Мишка тотчас же заметил мои манипуляции и заинтересовался:
– А платок зачем?
– Чтоб кожу на костяшках не сбить.
– Ты что… шутишь?
– Я же сказал тебе: не шучу.
– Так стоит мне крикнуть…
– Не крикнешь, – перебил я его, – тебе же хуже. Я расскажу всем, что ты задумал, и привет, как говорится.
– А кто же поверит?
– Поверят. Раз сигнал поступил, будут думать, как и что… А на берег не пустят.
– Так я про тебя то же самое могу сказать.
– Тогда обоих не пустят. А дома разберемся.
Мишка, как был одетый – в плаще и кепке, – присел против меня на своей койке.
– Ты сумасшедший. Ну откуда тебе взбрело в голову, что я останусь?
– Во сне видел.
– Я серьезно спрашиваю.
– Какая разница? Важно, что я не ошибся. По глазам твоим вижу, что не ошибся.
– Я же советский человек, Сережка.
– Ты не советский человек. Ты подлец. Я и на фронте знал, что ты трус и дрянь, только разоблачить вовремя не сумел.
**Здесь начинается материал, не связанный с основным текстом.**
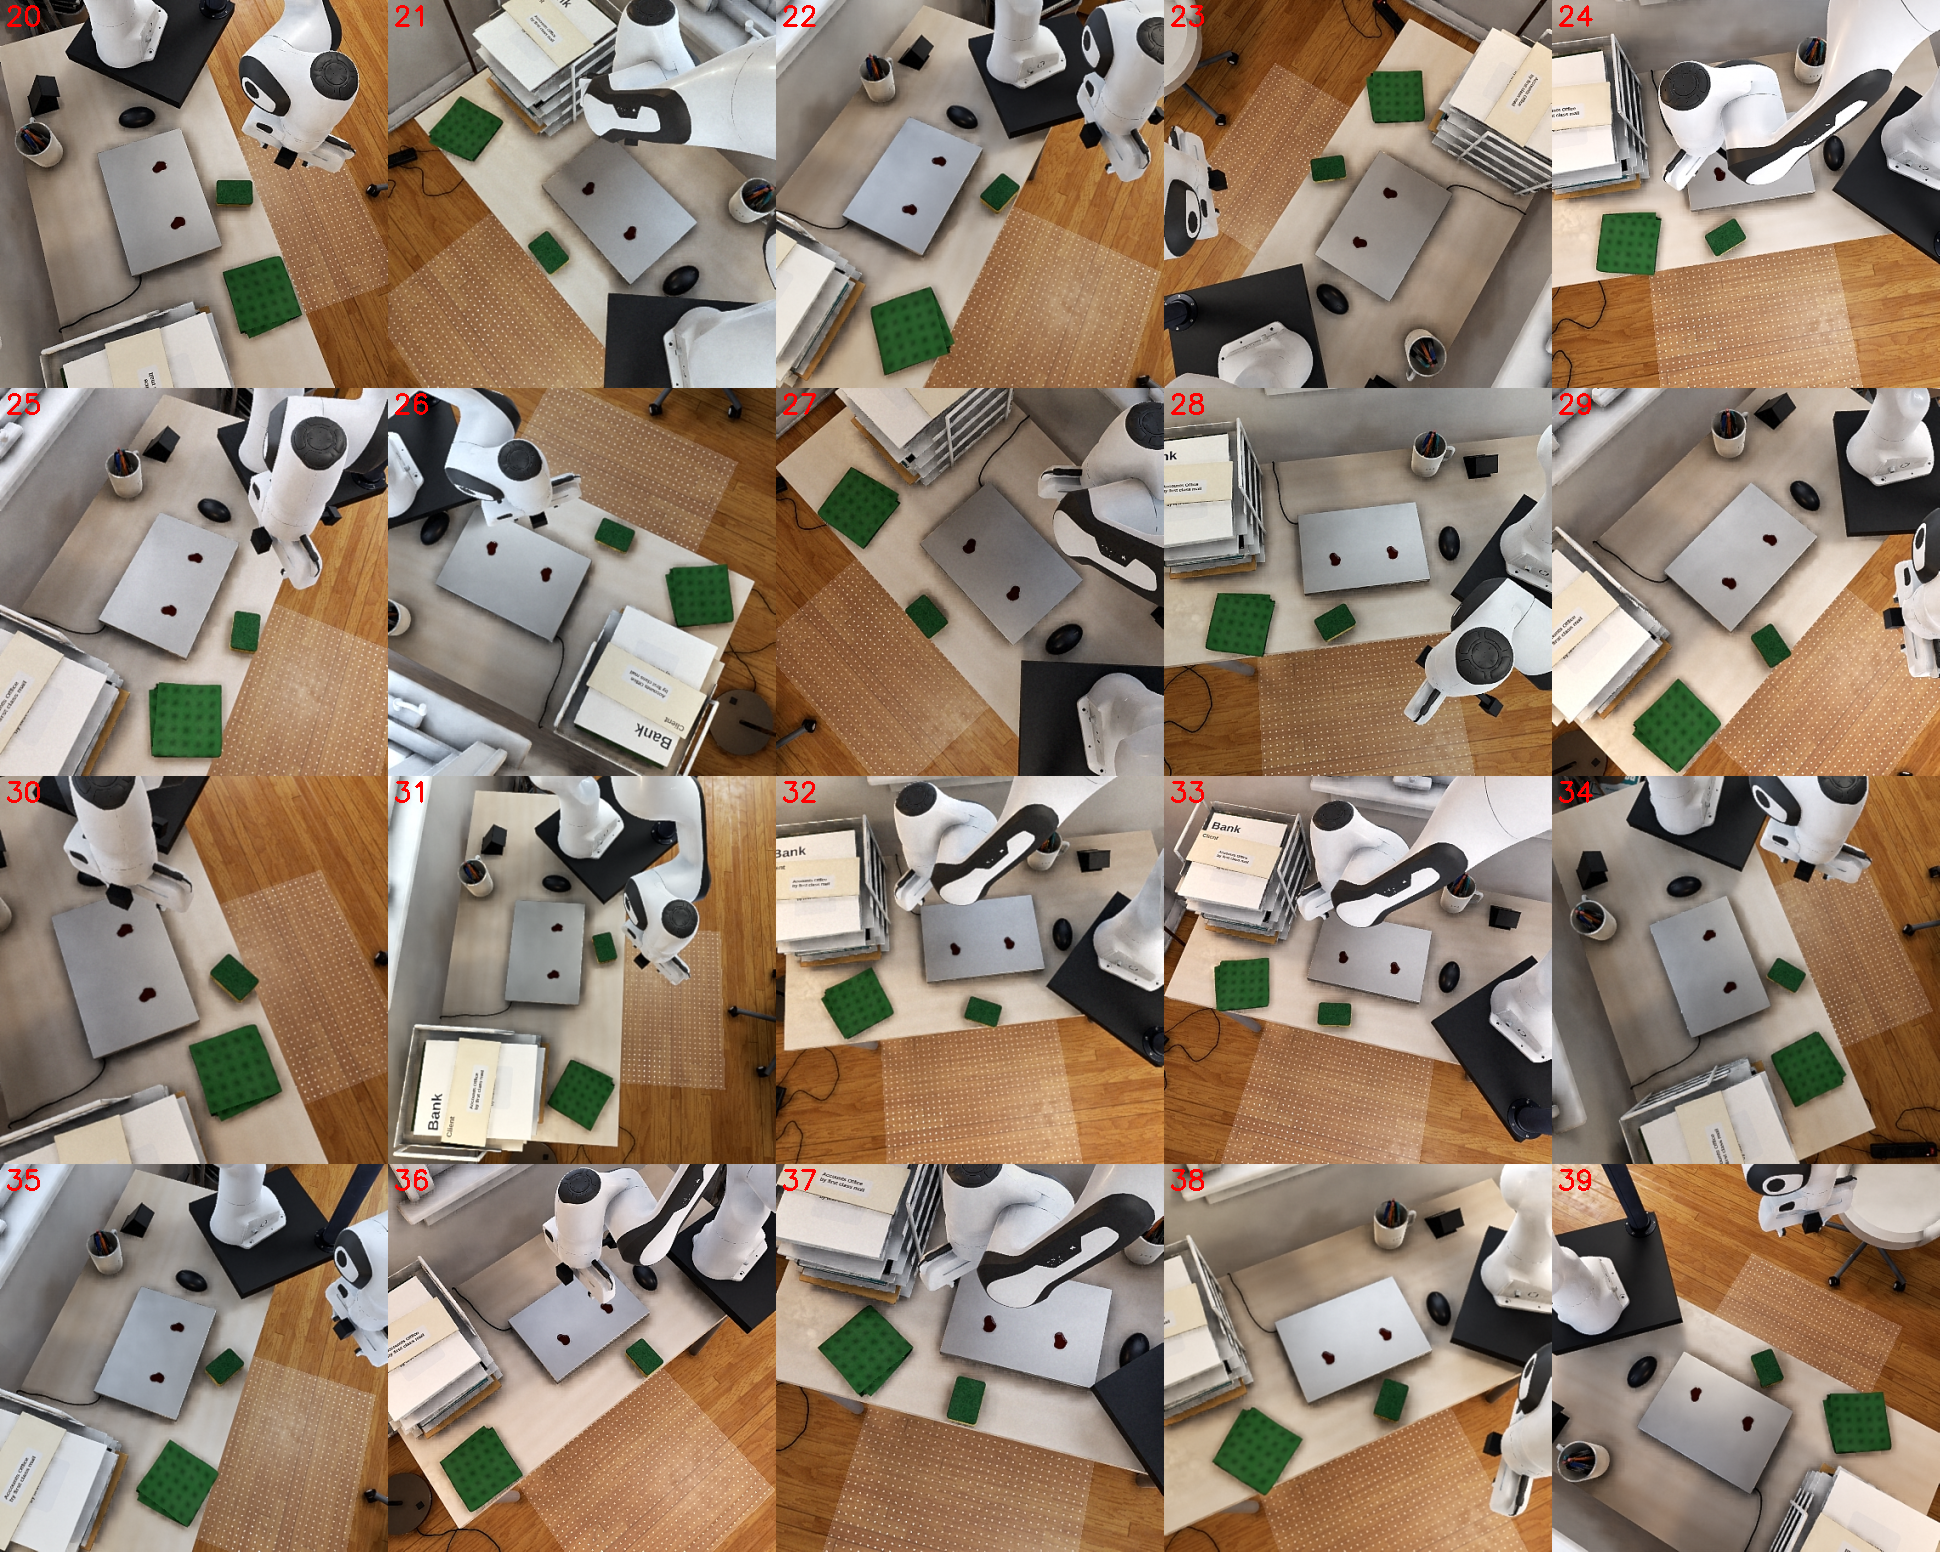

На щеках Мишки выступили красные пятна. Пальцы нервно перебирали пуговицы на плаще, то застегивая их, то расстегивая. Должно быть, он понял наконец, что хорошо рассчитанный план его может сорваться.
– Я не закричу, конечно. На скандал не пойду. – В голосе у него появились слезливые нотки. – Но даю тебе слово, что все это вздор. Чистый вздор.
– Что у тебя в карманах?
– Я уже сказал тебе: ерунда всякая. Значки, карточки.
– Покажи.
– А почему я должен тебе показывать?
– Не показывай. Ложись на койку и лежи.
Он встал и шагнул к двери. Я прислонился к ней спиной.
– Пусти! – сказал он сквозь зубы и схватил меня за плечи.
Он был сильнее меня и только по трусости не рассчитывал на это. Но сейчас он, явно не задумываясь, шел напролом.
– Пусти! – повторил он и рванул меня на себя.
Я толкнул его коленом, он отлетел и, согнувшись, кинулся на меня, намереваясь ударить головой. Но не успел. Я ударил левой в лицо, в верхнюю челюсть. Он пошатнулся и грохнулся на пол между койкой и умывальником. Из рассеченной губы побежала алая струйка. Он тронул ее пальцем, увидал кровь и взвизгнул:
– Помогит…
И тут же осекся.
– Кричи, – сказал я, – кричи громче. Не страшно.
Глаза его сузились, источая одну только злобу.
– Все одно сбегу, – прошипел он, – в другой раз сбегу.
– А ты имей мужество объявить об этом дома. Официально, во всеуслышание. Скажи откровенно, что тебе не нравится наш строй, наше общество. Выклянчи визу в каком-нибудь посольстве.